Awalnya keluarga tidak ada yang percaya, menganggap ramalan itu hanya bualan belaka. Namun, saat Jisung terlahir keluarga mulai ketakutan. Bahwasanya, Jisung mengidap kelainan jantung sejak bayi. Yang mana, membuat kedua orangtuanya lebih fokus pada pengobatan Jisung dan melupakan si kecil Felix.

*** 

"Ayah!" Felix berteriak dengan riang, masuk ke dalam rumah. Melihat mobil sang ayah yang terparkir di halaman, Felix berlari masuk dengan piala di tangan.

"Felix," balas sang Ayah. Tengah merapikan beberapa berkas yang perlu di bawa. Bukan ke kantor, melainkan ke rumah sakit.

"Lihat, Felix mendapat juara umum lagi." Felix menunjukkan piala dan piagam yang di dapatkannya di sekolah tadi. Meskipun orangtuanya berhalangan hadir, bersyukur ada Bangchan yang mewakili.

Senyumnya begitu cerah, berharap mendapat pujian dari sang ayah.

"Heem, kalau kamu dapat juara simpan dengan benar. Jangan kamu tunjukkan pada Jisung, dia akan sedih melihat keberhasilanmu itu."

Teguran dari sang ayah yang mampu melenyapkan wajah ceria Felix. Felix diam, menatap tidak percaya pada sang ayah.

"Felix kamu mendengar, Ayah?" tanya Tuan Lee sembari menoleh ke arah Felix yang sudah berkaca-kaca.

"Seharusnya, Ayah mengucapkan selamat padaku," lirih Felix dengan kekecewaan yang tampak.

Tuan Lee mendengus kecil melihat lelehan air mata Felix.

"Jangan melakukan hal yang tidak berguna Felix, kamu jangan bersikap senang-sennag. Sementara Kakak kembarmu tengah berjuang hidup di rumah sakit."

Jisung lagi.

Felix ingin menjerit tidak terima, kenapa selalu Jisung yang hanya mampu mengambil perhatian kedua orangtuanya. Tidak bisakah kedua orangtuanya itu fokus padanya sebentar, di saat Jisung sedang tidak ada bersama mereka.

Tuan Lee menatap dingin ke arah Felix, entah mengapa. Menatap Felix yang begitu sehat, ada perasaan benci pada putri bungsunya tersebut. Karena putrinya yang lain justru tengah bernasib sebaliknya.

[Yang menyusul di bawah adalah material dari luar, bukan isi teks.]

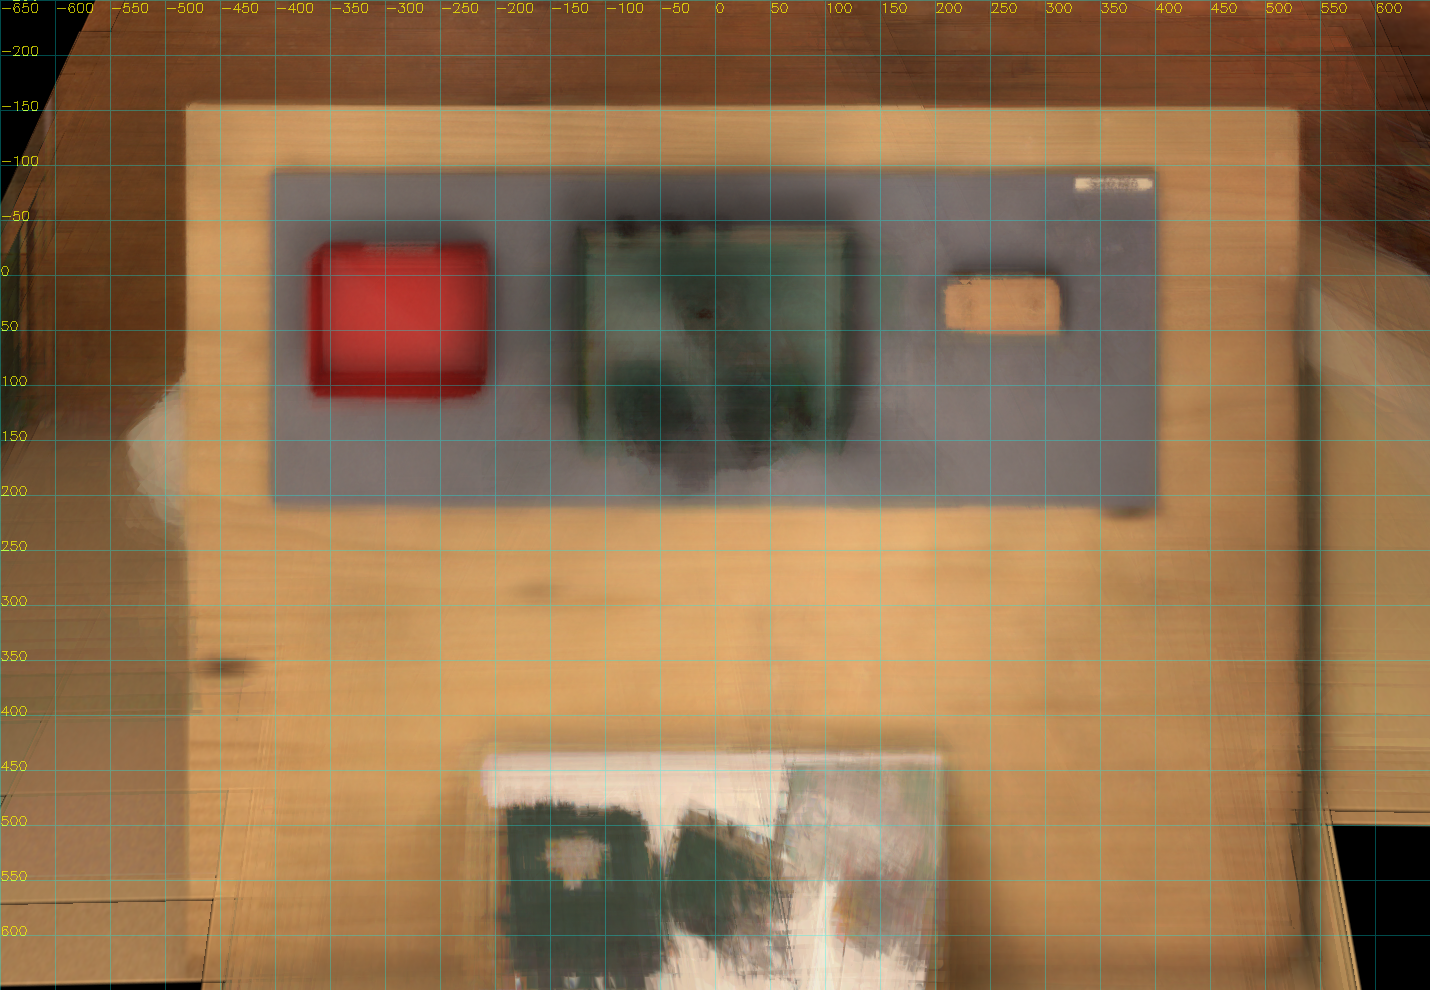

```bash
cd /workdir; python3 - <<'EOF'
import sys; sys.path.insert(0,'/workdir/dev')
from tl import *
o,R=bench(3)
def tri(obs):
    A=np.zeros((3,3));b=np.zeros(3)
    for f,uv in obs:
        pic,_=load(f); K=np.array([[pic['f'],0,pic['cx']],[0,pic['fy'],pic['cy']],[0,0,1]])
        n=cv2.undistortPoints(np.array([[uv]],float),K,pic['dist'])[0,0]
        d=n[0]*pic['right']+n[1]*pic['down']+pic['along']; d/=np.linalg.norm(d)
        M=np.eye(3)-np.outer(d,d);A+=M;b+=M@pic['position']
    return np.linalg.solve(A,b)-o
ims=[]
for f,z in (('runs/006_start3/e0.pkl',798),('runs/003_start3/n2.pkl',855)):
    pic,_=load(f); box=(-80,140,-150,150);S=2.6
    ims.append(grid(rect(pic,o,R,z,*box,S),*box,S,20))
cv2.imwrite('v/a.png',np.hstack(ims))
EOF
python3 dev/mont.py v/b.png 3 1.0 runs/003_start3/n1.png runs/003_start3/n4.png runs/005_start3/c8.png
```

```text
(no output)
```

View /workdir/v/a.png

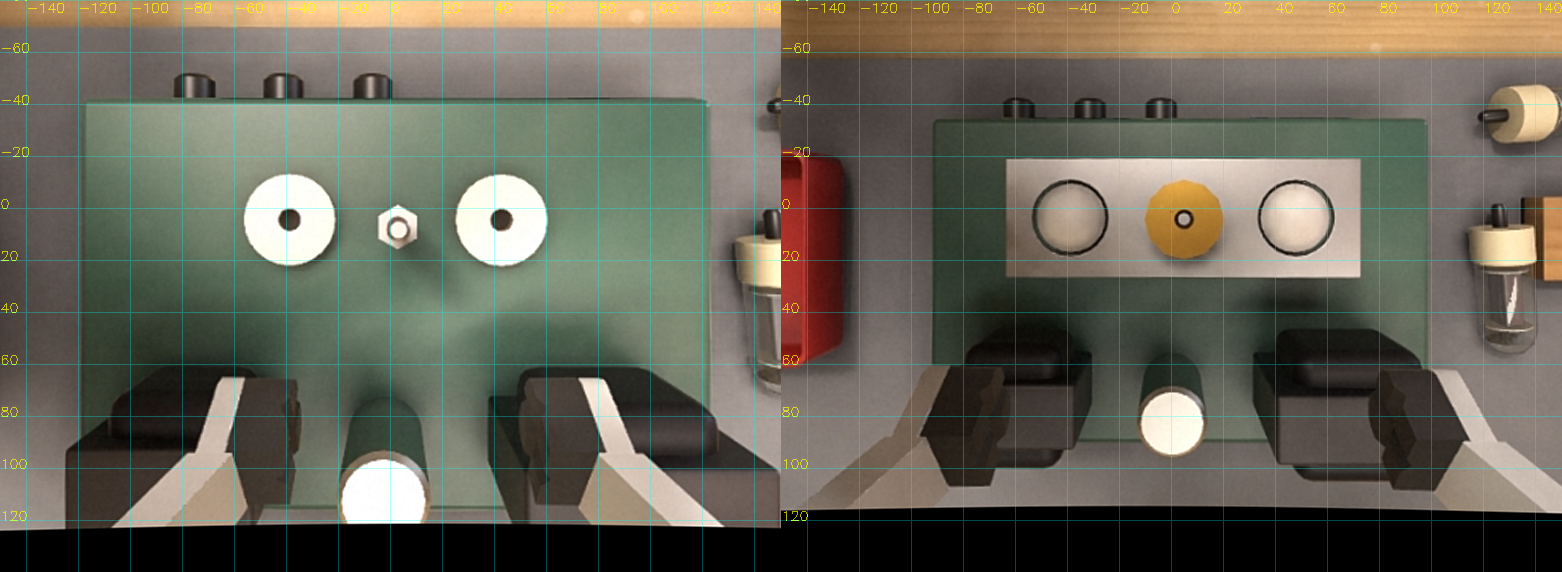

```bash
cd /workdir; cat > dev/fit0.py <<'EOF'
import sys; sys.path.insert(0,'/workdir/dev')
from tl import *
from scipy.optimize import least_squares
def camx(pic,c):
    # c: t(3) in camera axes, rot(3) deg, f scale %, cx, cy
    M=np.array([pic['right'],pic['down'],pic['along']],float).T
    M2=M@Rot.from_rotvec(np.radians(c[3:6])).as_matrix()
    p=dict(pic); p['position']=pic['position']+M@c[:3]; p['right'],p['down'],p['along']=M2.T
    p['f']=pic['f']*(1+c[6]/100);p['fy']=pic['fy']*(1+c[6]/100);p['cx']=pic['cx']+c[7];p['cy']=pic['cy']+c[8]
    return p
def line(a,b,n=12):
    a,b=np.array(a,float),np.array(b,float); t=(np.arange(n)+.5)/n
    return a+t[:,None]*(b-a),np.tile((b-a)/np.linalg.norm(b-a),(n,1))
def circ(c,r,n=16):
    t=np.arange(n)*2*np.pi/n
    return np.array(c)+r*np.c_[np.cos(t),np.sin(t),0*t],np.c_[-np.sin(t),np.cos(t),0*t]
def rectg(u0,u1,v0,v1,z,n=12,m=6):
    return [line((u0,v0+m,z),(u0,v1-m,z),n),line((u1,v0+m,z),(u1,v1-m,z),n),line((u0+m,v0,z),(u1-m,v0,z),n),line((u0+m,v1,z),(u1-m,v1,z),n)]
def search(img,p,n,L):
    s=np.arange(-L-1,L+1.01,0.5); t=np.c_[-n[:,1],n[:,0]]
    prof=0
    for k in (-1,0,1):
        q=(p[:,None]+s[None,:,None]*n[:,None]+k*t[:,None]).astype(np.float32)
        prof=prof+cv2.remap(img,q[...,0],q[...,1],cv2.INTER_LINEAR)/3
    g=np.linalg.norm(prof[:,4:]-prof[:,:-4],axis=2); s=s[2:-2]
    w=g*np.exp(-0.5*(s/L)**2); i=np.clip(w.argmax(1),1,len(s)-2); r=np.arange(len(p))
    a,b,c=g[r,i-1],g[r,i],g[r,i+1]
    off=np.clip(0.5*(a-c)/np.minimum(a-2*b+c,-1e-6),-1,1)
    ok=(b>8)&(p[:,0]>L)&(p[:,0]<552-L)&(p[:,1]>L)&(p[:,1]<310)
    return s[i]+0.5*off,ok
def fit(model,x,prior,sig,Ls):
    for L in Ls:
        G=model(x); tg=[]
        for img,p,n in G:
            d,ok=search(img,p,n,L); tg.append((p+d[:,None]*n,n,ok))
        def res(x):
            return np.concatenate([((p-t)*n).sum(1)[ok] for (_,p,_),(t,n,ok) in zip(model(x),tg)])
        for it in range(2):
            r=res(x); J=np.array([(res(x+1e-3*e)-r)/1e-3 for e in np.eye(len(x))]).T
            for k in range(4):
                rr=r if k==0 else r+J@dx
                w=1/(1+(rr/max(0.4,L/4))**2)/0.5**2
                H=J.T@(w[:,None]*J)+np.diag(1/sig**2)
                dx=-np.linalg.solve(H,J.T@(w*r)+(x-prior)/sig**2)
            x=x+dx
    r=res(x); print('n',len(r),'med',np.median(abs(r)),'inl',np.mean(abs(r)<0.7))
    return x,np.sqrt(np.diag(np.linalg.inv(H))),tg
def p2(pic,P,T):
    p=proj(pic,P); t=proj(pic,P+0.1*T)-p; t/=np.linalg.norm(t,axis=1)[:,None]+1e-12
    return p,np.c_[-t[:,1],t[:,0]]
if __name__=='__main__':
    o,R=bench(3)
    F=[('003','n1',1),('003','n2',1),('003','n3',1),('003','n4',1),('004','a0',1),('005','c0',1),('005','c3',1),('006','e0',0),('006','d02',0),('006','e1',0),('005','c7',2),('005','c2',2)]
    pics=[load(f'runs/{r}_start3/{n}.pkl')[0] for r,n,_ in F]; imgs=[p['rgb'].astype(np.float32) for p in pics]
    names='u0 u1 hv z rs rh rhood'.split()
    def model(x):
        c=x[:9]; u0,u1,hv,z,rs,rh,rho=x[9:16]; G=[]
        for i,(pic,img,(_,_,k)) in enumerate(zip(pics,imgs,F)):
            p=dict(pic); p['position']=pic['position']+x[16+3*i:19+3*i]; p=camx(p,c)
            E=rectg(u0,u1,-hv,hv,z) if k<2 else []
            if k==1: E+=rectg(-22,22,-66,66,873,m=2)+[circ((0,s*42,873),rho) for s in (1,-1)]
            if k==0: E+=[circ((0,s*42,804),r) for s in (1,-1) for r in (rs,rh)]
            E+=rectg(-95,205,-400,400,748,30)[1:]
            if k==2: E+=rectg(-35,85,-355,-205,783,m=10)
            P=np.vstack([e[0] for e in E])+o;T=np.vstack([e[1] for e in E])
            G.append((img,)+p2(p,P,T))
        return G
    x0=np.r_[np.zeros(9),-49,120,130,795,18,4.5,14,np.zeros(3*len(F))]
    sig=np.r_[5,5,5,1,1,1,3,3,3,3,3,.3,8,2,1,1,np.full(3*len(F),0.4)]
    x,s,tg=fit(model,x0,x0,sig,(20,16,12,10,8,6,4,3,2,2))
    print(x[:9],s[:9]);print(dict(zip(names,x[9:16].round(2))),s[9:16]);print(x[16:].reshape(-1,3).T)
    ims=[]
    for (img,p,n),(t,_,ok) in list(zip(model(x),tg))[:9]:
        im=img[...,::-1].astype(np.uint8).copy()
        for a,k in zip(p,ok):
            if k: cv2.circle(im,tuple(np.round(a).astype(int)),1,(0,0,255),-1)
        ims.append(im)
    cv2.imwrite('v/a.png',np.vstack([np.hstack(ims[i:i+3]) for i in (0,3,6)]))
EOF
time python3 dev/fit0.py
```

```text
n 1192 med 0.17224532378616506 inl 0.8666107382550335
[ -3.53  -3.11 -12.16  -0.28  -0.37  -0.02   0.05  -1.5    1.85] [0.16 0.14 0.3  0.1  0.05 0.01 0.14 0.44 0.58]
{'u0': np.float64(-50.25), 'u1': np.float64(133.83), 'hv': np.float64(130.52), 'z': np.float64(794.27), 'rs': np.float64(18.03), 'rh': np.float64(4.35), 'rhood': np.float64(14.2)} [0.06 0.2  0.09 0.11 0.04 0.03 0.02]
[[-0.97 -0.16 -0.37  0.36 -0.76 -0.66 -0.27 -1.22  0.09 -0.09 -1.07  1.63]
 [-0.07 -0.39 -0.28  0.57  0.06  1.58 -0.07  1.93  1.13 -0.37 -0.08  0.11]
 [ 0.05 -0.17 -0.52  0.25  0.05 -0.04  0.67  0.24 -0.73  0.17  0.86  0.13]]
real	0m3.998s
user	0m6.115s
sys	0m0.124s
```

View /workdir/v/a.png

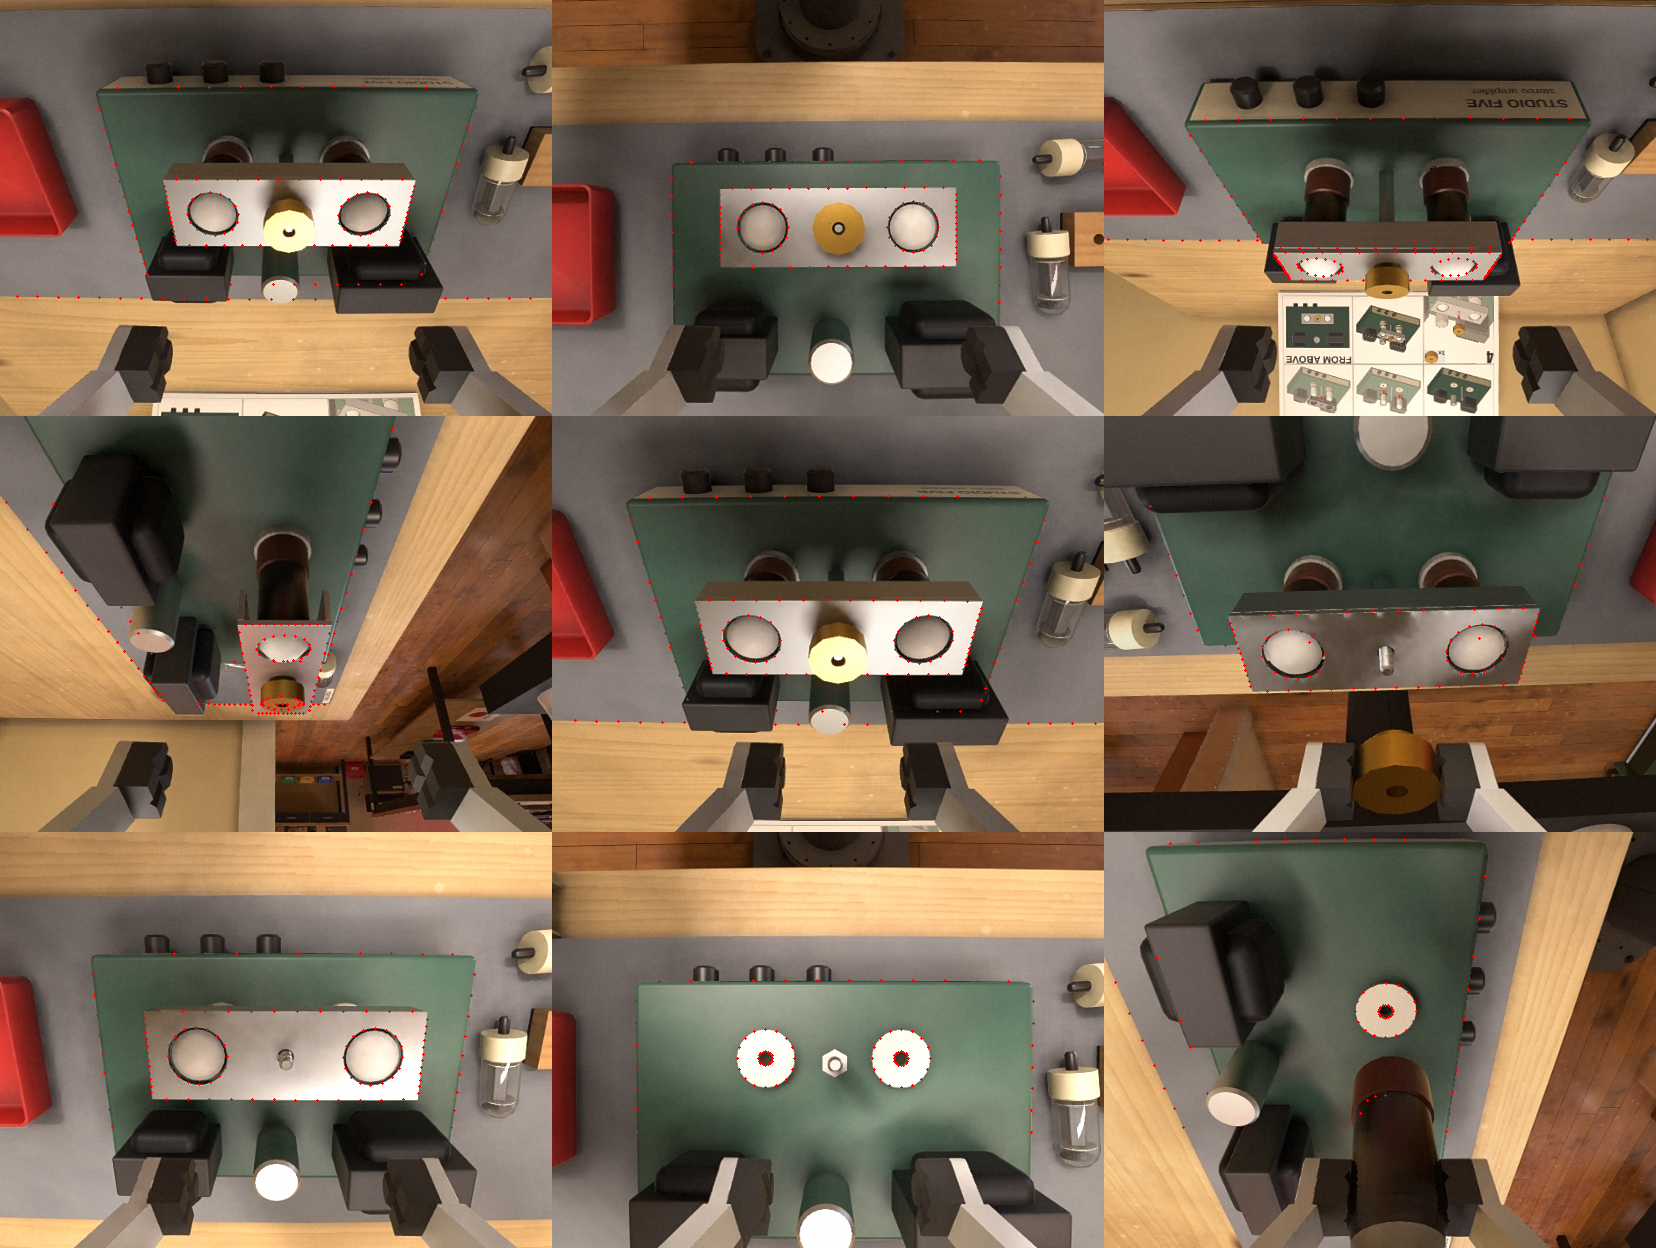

"Kamu diam di rumah, jangan keluyuran keluar. Ingat Felix kesehatanmu saat ini, karena Jisung yang mengalah untuk sakit dari pada kamu."

Nyut!

Rasa perih di hati Felix tidak terbendung lagi. Bagaimana bisa, ayahnya berkata seperti itu. Membuat Felix curiga, apa ia sebenarnya bukan putri kandung dari Ayahnya. Sehingga, sikap Ayahnya seperti orangtua tiri.